19. And since they have banished four more upon pain of death, and twenty-four of the inhabitants of Salem were presented, and more fines called for, and their goods seized on to the value of forty pounds for meeting together in the fear of God, and some for refusing to swear.

These things, O King! from time to time have we patiently suffered, and not for the transgression of any just or righteous law, either pertaining to the Worship of God, or the Civil Government of England, but simply and barely for our consciences to God, of which we can more at large give thee, or whom thou mayst order, a full account (if thou will let us have admission to thee, who are banished upon pain of death, and have had our ears cut, who are some of us in England attending upon thee) both of the causes of our sufferings, and the manner of their disorderly and illegal proceedings against us; they began with immodesty, went on in inhumanity and cruelty, and were not satisfied until they had the blood of three of the martyrs of Jesus: revenge for all which we do not seek, but lay them before thee, considering thou hast been well acquainted with sufferings, and so mayst the better consider them that suffer, and mayst for the future restrain the violence of these rulers of New England, having power in thy hands, they being but the children of the family of which thou art Chief Ruler, who have in divers their proceedings forfeited their Patent, as upon strict inquiry in many particulars will appear.

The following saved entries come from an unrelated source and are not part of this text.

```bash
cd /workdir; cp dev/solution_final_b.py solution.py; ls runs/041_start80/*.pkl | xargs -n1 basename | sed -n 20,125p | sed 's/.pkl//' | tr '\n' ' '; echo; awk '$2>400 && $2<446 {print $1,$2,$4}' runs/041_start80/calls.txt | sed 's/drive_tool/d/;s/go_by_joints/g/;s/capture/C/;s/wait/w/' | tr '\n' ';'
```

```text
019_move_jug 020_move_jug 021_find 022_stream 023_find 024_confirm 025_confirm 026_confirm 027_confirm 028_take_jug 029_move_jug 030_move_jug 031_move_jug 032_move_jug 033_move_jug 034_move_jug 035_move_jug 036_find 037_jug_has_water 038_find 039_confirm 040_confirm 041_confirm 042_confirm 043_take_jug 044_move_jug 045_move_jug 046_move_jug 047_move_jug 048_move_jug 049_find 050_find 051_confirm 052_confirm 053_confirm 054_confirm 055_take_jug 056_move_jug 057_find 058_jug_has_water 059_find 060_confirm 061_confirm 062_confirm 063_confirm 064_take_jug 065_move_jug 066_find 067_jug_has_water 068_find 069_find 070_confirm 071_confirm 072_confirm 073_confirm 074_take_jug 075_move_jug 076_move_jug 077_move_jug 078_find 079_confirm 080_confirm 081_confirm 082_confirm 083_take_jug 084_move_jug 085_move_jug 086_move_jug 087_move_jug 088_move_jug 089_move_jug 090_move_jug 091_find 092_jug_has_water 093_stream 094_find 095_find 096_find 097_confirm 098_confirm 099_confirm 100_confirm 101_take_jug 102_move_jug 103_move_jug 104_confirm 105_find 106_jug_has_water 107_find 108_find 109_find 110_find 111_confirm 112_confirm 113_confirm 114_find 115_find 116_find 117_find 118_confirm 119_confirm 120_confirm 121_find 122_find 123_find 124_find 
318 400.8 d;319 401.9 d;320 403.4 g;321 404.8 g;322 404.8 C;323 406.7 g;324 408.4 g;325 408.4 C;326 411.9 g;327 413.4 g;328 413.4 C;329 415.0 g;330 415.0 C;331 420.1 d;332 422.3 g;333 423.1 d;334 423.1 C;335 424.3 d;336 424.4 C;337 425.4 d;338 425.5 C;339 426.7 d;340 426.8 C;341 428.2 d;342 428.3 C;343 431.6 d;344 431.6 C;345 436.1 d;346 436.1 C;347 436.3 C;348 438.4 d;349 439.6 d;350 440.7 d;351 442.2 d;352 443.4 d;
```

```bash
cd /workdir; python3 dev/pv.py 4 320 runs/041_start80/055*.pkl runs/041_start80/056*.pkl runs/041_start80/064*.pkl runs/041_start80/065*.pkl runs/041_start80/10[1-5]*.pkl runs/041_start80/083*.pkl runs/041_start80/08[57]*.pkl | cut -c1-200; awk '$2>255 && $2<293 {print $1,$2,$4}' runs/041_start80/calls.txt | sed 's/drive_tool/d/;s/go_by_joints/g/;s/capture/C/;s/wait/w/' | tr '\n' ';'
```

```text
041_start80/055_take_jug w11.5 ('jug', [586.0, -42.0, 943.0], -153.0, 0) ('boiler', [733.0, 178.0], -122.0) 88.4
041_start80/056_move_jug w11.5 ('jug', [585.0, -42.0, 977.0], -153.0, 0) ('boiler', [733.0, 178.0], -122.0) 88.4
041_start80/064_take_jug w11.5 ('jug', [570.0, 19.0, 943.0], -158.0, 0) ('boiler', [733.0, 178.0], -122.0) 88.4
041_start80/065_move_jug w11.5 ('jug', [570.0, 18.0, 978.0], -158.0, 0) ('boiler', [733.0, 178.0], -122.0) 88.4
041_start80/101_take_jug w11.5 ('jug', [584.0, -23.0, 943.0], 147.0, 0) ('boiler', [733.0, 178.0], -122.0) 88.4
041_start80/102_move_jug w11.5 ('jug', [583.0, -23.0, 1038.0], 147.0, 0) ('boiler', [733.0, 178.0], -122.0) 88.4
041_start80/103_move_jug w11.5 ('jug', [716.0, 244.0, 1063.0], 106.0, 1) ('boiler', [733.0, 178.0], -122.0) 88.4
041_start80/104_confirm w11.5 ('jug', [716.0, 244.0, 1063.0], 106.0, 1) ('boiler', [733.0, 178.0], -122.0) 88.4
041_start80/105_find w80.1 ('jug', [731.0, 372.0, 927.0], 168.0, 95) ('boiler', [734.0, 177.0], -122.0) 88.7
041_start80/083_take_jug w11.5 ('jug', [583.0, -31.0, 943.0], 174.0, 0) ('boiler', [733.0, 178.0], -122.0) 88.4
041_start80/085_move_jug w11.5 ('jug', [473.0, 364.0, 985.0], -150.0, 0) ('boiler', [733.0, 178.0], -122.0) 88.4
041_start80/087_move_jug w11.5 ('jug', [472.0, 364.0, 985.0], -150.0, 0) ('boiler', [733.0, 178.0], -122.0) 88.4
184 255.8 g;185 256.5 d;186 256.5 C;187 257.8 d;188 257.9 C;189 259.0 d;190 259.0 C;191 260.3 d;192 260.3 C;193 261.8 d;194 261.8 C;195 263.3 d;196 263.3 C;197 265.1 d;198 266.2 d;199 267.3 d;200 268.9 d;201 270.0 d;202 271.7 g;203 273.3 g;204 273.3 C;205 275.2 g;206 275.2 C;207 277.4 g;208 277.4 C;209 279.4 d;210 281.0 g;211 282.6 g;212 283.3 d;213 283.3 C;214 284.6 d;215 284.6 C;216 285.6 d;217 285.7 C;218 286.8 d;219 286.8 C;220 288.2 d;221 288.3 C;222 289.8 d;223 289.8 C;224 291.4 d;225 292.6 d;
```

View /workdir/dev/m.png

And this, O King! we are assured of, that in time to come it will not repent thee, if by a close rebuke thou stoppest the bloody proceedings of these bloody persecutors, for in so doing thou wilt engage the hearts of many honest people unto thee both there and here, and for such works of mercy the blessing is obtained; and showing it is the way to prosper: We are witnesses of these things, who

Besides many long imprisonments, and many cruel whippings, had our ears cut,

JOHN ROUSE,
JOHN COPELAND.

Besides many long imprisonments, divers cruel whippings, with the seizing on our goods, are banished upon pain of death, and some of us do wait here in England, and desire that we may have an order to return in peace to our families,

SAMUEL SHATTOCK,JOSIAH SOUTHICK,
NICHOLAS PHELPS,JOSEPH NICHOLSON,JANE NICHOLSON.